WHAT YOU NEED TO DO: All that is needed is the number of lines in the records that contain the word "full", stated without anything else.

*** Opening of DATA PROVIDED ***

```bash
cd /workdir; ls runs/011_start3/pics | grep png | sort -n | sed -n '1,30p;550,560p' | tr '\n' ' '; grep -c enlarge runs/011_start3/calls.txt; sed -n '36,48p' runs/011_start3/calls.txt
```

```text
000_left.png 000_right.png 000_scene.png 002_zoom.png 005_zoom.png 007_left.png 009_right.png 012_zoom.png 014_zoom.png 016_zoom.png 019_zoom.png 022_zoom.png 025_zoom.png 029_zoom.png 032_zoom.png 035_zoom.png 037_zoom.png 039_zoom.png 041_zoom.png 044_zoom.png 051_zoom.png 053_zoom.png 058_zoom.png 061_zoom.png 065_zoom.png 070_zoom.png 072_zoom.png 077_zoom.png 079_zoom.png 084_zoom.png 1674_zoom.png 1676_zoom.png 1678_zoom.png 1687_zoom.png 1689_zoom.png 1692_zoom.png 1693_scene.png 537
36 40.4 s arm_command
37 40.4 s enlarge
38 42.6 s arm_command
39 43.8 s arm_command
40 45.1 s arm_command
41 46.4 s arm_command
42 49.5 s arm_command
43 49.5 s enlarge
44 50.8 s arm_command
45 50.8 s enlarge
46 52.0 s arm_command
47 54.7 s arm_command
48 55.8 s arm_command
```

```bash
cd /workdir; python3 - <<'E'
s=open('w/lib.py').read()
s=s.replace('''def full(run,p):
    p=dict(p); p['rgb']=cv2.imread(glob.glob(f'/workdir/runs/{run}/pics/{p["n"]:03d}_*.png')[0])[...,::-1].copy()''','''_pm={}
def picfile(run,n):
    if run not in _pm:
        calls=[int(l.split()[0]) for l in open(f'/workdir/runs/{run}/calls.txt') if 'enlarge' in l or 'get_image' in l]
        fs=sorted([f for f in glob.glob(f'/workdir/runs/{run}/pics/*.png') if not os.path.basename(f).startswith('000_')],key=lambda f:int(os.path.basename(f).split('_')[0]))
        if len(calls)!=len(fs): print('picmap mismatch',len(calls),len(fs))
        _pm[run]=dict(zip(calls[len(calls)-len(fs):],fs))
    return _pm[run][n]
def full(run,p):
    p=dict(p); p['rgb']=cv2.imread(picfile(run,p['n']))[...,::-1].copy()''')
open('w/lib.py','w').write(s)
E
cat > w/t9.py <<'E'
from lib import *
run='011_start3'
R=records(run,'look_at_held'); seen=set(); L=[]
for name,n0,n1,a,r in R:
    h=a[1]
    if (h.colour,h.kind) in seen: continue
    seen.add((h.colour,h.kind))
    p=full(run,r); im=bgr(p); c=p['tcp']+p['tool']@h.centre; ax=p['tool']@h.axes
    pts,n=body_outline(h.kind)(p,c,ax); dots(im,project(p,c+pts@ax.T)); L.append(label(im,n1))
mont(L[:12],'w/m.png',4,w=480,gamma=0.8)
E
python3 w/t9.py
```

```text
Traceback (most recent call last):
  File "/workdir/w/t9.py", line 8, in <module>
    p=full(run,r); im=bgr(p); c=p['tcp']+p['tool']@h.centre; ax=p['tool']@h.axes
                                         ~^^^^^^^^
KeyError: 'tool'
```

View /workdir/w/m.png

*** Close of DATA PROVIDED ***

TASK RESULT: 4